Harder still was navigating the creative nonfiction workshops that I adored. By my junior year—eight years after my mom’s death and six years after my dad’s—I wanted to start writing about my parents, to be with them again on the page. But I worried that if I wrote about losing my parents, the feedback I would receive would be “I’m so sorry” and “I couldn’t imagine,” words that had long ago ceased to provide comfort and only served to highlight how isolating my experience actually was.

And it was indeed isolating. The only other person I knew who had lost both of their parents as a child was my own brother. Why, then, were there so many orphans in American popular culture?

I didn’t think to ask this question until more than a decade after that moment at Northwestern, when I was in my late 20s. I had long since surmounted my discomfort around sharing writing about my parents with an audience, thanks in no small part to Professor Paul Hendrickson at Penn, who ensured that my classmates gave me substantive comments during workshop. I pursued an MFA in nonfiction writing at Columbia University, where I wrote essays that plumbed my grief and sought to understand the people my parents had been before they became my parents. I even wrote an essay about why I hated being thought of as an orphan—even though that’s what I literally was—reviving an idea that I first tried to wrestle with in my Common App personal essay for college years earlier.

After I graduated from Columbia, I began focusing my writing career on cultural criticism. I returned again to that orphan essay and refocused my lens from inward to outward, picking apart the tropes that dominate representations of orphans in literature, from adventurous Huckleberry Finn to resilient and optimistic Little Orphan Annie. The more I researched, the more I realized that not only did popular fictional orphan stories fail to represent my personal experience of losing my parents, but our cultural obsession with orphans has long been unhinged from reality.
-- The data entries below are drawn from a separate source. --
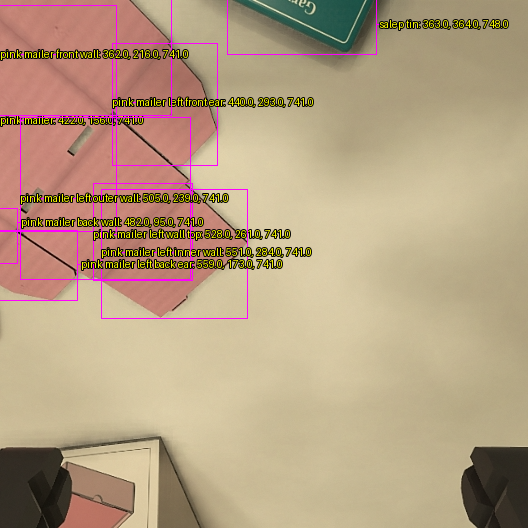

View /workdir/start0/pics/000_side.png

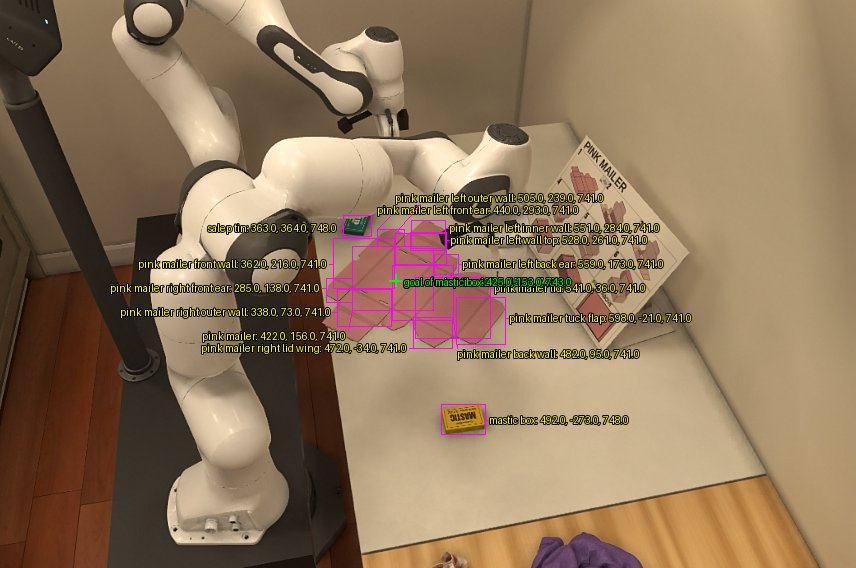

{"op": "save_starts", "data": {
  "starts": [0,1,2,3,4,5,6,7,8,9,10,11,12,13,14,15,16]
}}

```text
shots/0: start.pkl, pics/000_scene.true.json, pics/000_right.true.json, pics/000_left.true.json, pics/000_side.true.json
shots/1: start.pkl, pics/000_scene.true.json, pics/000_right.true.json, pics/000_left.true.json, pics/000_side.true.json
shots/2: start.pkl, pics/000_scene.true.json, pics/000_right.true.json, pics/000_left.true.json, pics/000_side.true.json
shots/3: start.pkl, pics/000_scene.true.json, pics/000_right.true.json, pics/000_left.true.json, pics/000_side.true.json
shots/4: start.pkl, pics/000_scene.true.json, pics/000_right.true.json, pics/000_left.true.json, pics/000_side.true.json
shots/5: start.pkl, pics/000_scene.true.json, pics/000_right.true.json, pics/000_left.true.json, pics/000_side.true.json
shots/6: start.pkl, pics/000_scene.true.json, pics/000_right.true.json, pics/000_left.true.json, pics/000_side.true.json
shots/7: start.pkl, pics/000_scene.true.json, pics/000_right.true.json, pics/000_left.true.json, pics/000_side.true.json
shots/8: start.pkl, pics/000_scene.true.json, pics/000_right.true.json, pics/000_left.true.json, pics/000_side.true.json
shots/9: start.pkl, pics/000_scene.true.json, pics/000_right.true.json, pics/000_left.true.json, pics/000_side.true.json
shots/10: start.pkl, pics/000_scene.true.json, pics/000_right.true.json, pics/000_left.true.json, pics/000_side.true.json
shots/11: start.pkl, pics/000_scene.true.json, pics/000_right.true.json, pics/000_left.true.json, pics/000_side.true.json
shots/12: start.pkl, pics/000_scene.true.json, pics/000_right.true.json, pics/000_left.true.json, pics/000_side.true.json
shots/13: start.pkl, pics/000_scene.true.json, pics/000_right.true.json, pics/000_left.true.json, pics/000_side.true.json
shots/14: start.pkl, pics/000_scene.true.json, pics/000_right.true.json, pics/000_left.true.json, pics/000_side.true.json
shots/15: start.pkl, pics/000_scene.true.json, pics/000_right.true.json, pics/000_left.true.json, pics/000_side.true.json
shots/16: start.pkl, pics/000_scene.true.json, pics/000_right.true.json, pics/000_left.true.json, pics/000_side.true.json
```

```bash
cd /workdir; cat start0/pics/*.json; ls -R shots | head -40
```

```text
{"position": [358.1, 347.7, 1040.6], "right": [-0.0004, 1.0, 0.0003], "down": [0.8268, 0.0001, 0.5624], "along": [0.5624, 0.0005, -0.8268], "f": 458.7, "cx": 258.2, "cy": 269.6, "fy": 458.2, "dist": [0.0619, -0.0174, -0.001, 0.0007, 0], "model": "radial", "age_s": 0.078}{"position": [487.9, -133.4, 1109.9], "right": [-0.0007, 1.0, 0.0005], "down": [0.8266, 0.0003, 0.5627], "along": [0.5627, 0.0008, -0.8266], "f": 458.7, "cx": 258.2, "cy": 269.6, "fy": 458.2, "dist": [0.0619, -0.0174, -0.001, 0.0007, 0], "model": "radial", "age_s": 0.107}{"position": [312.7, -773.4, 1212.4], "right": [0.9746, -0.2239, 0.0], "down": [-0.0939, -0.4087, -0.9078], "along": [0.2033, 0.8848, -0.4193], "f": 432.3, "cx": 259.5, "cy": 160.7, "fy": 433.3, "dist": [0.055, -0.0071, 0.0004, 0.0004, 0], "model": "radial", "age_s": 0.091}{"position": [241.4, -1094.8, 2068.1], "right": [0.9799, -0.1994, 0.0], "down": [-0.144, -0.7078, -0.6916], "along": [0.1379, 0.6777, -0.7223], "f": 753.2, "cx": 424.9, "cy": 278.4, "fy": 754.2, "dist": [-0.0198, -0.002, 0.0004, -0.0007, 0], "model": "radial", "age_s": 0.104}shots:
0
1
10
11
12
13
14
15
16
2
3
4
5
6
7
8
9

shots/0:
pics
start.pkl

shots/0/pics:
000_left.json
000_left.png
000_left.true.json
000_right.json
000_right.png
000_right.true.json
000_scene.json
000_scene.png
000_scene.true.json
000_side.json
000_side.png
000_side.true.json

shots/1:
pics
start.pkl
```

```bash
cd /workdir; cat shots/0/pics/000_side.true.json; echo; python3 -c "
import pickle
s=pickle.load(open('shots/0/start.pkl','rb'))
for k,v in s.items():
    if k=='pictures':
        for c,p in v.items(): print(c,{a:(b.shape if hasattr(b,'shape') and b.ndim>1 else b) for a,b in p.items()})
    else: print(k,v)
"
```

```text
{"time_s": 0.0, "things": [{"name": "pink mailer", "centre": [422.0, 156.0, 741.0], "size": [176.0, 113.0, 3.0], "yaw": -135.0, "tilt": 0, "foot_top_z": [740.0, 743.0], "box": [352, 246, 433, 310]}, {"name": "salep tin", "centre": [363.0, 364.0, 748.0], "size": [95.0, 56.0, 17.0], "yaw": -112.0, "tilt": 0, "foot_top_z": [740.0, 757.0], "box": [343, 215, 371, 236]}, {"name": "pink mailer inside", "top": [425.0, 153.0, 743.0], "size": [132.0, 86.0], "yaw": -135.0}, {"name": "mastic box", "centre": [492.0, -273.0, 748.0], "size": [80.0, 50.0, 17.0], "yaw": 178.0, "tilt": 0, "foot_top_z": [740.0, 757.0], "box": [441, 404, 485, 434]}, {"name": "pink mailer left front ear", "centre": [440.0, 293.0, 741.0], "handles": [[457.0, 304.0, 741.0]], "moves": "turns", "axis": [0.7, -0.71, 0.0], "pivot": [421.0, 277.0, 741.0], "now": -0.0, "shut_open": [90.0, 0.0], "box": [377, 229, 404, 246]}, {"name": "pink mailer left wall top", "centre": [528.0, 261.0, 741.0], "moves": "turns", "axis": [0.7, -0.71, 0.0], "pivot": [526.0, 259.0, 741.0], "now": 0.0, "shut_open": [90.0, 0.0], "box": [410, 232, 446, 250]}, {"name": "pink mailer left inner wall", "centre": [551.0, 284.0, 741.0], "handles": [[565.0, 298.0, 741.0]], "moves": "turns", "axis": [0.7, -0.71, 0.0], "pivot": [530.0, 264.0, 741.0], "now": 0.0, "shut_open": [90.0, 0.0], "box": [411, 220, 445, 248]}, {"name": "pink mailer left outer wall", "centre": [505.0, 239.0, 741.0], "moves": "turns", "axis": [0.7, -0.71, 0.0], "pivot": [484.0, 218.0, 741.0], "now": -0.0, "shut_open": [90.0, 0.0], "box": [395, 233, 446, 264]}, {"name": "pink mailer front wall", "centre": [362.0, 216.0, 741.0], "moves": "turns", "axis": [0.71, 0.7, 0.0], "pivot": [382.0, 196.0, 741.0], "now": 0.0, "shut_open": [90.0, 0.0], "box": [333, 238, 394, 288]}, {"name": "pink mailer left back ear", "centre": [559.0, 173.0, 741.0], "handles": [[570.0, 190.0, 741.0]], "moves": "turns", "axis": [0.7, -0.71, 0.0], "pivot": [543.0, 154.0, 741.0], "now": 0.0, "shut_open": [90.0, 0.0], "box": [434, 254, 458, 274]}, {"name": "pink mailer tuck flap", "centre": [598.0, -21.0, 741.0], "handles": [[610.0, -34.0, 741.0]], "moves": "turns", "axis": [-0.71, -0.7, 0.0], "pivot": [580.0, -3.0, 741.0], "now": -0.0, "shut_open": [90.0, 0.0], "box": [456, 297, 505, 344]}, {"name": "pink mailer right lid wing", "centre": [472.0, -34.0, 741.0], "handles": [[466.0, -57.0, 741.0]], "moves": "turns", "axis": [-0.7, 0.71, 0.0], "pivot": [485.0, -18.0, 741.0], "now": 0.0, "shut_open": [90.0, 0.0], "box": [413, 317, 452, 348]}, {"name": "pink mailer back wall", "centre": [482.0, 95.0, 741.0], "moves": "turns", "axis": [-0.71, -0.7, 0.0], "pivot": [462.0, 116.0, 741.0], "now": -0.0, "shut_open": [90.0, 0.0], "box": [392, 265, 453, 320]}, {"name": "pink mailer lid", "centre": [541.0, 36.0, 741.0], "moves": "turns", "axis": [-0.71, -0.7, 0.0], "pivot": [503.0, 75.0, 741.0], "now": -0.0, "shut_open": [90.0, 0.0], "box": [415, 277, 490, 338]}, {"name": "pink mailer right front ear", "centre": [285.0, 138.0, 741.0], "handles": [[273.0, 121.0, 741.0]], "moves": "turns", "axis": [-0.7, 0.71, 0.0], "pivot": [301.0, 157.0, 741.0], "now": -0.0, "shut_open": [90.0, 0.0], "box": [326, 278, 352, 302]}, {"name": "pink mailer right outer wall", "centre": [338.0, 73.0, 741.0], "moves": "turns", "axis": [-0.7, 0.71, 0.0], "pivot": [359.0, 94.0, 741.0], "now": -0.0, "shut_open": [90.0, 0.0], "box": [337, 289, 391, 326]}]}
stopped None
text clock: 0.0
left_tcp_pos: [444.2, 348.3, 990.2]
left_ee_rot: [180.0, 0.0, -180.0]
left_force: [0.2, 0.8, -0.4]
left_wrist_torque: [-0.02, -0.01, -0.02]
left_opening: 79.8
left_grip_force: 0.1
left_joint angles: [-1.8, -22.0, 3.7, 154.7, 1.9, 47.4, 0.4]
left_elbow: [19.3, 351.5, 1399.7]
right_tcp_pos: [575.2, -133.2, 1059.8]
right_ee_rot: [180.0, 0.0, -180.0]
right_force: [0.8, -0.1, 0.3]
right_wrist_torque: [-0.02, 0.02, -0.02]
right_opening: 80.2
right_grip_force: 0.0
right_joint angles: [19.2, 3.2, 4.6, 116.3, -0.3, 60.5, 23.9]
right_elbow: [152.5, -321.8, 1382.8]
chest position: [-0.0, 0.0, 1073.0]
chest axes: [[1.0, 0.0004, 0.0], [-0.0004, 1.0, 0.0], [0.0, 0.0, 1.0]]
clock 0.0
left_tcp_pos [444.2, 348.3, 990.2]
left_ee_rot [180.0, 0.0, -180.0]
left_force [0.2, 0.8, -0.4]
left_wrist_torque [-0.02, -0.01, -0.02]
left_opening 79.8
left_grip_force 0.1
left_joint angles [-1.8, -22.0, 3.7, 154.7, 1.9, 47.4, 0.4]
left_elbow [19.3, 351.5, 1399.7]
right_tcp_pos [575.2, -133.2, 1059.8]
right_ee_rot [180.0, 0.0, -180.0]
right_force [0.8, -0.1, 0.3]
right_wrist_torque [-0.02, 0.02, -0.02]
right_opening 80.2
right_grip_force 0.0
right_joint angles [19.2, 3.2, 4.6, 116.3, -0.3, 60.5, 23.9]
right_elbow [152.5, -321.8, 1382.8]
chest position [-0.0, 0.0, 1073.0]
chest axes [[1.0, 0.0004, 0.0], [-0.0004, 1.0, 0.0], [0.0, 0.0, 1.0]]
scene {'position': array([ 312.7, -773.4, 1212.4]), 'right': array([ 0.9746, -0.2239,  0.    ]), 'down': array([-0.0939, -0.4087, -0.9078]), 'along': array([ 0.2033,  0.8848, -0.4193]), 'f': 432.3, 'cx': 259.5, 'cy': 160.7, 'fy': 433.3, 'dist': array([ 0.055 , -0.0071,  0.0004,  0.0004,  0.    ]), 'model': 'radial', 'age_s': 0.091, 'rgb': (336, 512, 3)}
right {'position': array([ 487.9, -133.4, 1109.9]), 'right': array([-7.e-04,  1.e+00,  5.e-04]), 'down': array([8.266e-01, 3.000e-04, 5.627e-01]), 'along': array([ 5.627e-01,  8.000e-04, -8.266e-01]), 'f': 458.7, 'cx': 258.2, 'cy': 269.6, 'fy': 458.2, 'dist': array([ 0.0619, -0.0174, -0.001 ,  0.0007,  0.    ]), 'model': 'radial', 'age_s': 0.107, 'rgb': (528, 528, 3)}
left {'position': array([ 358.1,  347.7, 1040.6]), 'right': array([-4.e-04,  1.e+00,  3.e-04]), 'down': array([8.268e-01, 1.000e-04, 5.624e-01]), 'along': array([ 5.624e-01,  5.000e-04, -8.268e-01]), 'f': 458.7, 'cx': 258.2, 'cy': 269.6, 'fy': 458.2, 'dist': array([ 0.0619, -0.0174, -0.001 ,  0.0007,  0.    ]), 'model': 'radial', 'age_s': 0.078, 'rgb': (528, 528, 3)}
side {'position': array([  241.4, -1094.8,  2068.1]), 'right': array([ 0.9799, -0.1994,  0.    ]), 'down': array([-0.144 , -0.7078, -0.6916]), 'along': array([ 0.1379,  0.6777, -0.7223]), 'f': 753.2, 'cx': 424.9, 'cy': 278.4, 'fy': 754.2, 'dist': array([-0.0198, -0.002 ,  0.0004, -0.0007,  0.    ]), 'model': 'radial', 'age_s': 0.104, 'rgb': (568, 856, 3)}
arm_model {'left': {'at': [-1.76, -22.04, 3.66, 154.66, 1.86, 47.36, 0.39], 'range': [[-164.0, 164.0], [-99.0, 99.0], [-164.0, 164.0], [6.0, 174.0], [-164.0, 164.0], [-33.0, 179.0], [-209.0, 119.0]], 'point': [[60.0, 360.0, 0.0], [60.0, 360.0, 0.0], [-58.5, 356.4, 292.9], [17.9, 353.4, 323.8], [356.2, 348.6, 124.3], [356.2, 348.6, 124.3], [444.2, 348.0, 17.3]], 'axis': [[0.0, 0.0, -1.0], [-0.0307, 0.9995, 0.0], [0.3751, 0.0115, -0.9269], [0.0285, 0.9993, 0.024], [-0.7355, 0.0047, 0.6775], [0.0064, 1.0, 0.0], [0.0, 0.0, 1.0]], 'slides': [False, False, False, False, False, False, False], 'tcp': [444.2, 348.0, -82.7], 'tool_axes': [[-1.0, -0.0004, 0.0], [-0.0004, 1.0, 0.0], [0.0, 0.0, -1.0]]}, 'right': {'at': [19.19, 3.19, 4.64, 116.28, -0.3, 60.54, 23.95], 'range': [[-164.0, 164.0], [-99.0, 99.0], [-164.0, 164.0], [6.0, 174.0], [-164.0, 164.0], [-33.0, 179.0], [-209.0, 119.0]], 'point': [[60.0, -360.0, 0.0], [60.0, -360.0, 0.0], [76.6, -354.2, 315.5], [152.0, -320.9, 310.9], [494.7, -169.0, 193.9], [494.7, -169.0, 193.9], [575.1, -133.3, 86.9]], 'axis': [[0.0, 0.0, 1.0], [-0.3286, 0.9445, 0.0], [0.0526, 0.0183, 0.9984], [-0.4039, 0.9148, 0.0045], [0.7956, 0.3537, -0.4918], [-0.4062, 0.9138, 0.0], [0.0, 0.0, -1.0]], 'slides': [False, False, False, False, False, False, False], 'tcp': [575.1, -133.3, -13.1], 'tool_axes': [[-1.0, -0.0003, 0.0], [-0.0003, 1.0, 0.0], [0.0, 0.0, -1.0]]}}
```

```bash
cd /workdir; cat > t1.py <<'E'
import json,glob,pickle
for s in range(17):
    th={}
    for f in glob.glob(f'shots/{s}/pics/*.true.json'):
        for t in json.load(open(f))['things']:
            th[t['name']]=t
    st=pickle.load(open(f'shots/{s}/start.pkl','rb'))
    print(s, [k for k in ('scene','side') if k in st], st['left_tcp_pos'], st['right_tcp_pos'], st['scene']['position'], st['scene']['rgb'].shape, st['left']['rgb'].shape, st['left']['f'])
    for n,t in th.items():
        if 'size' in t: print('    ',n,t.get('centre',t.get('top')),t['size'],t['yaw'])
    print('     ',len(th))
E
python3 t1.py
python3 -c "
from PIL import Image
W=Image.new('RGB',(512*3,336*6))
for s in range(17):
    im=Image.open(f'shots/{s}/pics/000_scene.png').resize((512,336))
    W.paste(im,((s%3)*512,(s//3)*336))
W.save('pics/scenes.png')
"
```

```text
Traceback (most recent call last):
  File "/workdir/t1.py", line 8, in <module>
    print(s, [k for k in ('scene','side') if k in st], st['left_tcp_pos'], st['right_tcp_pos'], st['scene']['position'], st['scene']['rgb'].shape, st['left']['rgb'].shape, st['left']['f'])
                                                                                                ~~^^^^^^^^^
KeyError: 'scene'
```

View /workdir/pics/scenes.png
I couldn’t have known it then, but that day at Northwestern planted the seed of discomfort that grew into the curiosity that would fuel my first book, The Sun Won’t Come Out Tomorrow: The Dark History of American Orphanhood. Over the past few years, as I researched, reported, and wrote this book, unravelling how badly our culture’s symbolic orphans have led us astray from the harsh reality of how the United States has long treated its most vulnerable children, I have realized just how lucky my brother and I were despite our losses. We lived in an era when we never had to worry about suffering in a regimented orphanage, or being used as pawns in the social experiment of orphan trains, where religious charities sent poor children from northeastern cities to new farm towns in the Midwest and beyond. Our class and race protected us from the trauma of foster care, which disproportionately separates poor families of color.

Writing my book helped me reclaim the identity of “orphan,” in that it allowed me to counter our country’s myths and illuminate a path for a better future for children and families. But I still mourn for the teenager I was, and the way she felt she had to hide her grief and erase her parents.    


Kristin Martin C’11 is the author of The Sun Won’t Come Out Tomorrow: The Dark History of American Orphanhood, forthcoming from Bold Type Books in January.